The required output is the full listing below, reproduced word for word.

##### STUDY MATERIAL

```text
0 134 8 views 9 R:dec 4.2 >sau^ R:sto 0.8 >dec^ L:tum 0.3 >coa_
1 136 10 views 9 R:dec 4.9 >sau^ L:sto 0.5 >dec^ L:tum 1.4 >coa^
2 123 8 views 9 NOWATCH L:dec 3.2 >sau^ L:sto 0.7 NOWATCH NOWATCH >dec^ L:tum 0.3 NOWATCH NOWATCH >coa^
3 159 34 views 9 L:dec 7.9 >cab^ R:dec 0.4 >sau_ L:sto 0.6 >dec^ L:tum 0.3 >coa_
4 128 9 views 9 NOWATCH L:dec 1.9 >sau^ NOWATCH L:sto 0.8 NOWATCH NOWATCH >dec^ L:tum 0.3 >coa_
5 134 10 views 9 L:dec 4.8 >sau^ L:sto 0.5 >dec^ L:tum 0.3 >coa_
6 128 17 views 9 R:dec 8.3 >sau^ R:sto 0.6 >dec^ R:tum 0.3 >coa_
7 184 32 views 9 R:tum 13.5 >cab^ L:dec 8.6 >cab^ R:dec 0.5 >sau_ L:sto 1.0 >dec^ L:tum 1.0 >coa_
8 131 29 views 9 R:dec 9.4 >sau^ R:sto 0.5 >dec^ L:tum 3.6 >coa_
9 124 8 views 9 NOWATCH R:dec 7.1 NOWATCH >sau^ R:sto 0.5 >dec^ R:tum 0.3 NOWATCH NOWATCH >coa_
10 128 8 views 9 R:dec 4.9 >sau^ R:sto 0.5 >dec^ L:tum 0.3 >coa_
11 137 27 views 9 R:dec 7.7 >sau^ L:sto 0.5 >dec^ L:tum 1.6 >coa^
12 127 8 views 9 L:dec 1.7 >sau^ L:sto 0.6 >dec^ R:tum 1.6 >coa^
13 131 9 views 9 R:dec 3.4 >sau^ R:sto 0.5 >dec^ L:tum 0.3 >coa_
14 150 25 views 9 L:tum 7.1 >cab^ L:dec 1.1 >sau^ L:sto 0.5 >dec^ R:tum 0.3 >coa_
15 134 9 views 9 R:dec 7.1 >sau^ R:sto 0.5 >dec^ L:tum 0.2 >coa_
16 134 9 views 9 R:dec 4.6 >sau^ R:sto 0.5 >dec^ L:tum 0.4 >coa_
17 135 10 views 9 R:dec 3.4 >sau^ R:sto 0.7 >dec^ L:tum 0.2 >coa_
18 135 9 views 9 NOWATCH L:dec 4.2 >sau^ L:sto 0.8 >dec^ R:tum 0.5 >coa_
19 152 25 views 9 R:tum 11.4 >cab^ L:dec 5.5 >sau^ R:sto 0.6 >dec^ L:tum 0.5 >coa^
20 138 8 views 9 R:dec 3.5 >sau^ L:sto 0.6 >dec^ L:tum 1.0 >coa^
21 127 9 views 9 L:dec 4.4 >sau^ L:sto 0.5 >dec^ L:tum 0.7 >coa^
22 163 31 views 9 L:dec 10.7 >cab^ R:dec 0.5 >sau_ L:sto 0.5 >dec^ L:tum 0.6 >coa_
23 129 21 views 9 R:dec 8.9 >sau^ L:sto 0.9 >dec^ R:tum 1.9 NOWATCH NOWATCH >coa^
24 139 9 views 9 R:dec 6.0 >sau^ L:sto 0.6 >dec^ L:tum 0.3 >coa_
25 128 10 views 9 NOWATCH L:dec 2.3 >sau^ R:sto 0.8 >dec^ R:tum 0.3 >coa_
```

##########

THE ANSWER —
```text
0 134 8 views 9 R:dec 4.2 >sau^ R:sto 0.8 >dec^ L:tum 0.3 >coa_
1 136 10 views 9 R:dec 4.9 >sau^ L:sto 0.5 >dec^ L:tum 1.4 >coa^
2 123 8 views 9 NOWATCH L:dec 3.2 >sau^ L:sto 0.7 NOWATCH NOWATCH >dec^ L:tum 0.3 NOWATCH NOWATCH >coa^
3 159 34 views 9 L:dec 7.9 >cab^ R:dec 0.4 >sau_ L:sto 0.6 >dec^ L:tum 0.3 >coa_
4 128 9 views 9 NOWATCH L:dec 1.9 >sau^ NOWATCH L:sto 0.8 NOWATCH NOWATCH >dec^ L:tum 0.3 >coa_
5 134 10 views 9 L:dec 4.8 >sau^ L:sto 0.5 >dec^ L:tum 0.3 >coa_
6 128 17 views 9 R:dec 8.3 >sau^ R:sto 0.6 >dec^ R:tum 0.3 >coa_
7 184 32 views 9 R:tum 13.5 >cab^ L:dec 8.6 >cab^ R:dec 0.5 >sau_ L:sto 1.0 >dec^ L:tum 1.0 >coa_
8 131 29 views 9 R:dec 9.4 >sau^ R:sto 0.5 >dec^ L:tum 3.6 >coa_
9 124 8 views 9 NOWATCH R:dec 7.1 NOWATCH >sau^ R:sto 0.5 >dec^ R:tum 0.3 NOWATCH NOWATCH >coa_
10 128 8 views 9 R:dec 4.9 >sau^ R:sto 0.5 >dec^ L:tum 0.3 >coa_
11 137 27 views 9 R:dec 7.7 >sau^ L:sto 0.5 >dec^ L:tum 1.6 >coa^
12 127 8 views 9 L:dec 1.7 >sau^ L:sto 0.6 >dec^ R:tum 1.6 >coa^
13 131 9 views 9 R:dec 3.4 >sau^ R:sto 0.5 >dec^ L:tum 0.3 >coa_
14 150 25 views 9 L:tum 7.1 >cab^ L:dec 1.1 >sau^ L:sto 0.5 >dec^ R:tum 0.3 >coa_
15 134 9 views 9 R:dec 7.1 >sau^ R:sto 0.5 >dec^ L:tum 0.2 >coa_
16 134 9 views 9 R:dec 4.6 >sau^ R:sto 0.5 >dec^ L:tum 0.4 >coa_
17 135 10 views 9 R:dec 3.4 >sau^ R:sto 0.7 >dec^ L:tum 0.2 >coa_
18 135 9 views 9 NOWATCH L:dec 4.2 >sau^ L:sto 0.8 >dec^ R:tum 0.5 >coa_
19 152 25 views 9 R:tum 11.4 >cab^ L:dec 5.5 >sau^ R:sto 0.6 >dec^ L:tum 0.5 >coa^
20 138 8 views 9 R:dec 3.5 >sau^ L:sto 0.6 >dec^ L:tum 1.0 >coa^
21 127 9 views 9 L:dec 4.4 >sau^ L:sto 0.5 >dec^ L:tum 0.7 >coa^
22 163 31 views 9 L:dec 10.7 >cab^ R:dec 0.5 >sau_ L:sto 0.5 >dec^ L:tum 0.6 >coa_
23 129 21 views 9 R:dec 8.9 >sau^ L:sto 0.9 >dec^ R:tum 1.9 NOWATCH NOWATCH >coa^
24 139 9 views 9 R:dec 6.0 >sau^ L:sto 0.6 >dec^ L:tum 0.3 >coa_
25 128 10 views 9 NOWATCH L:dec 2.3 >sau^ R:sto 0.8 >dec^ R:tum 0.3 >coa_
```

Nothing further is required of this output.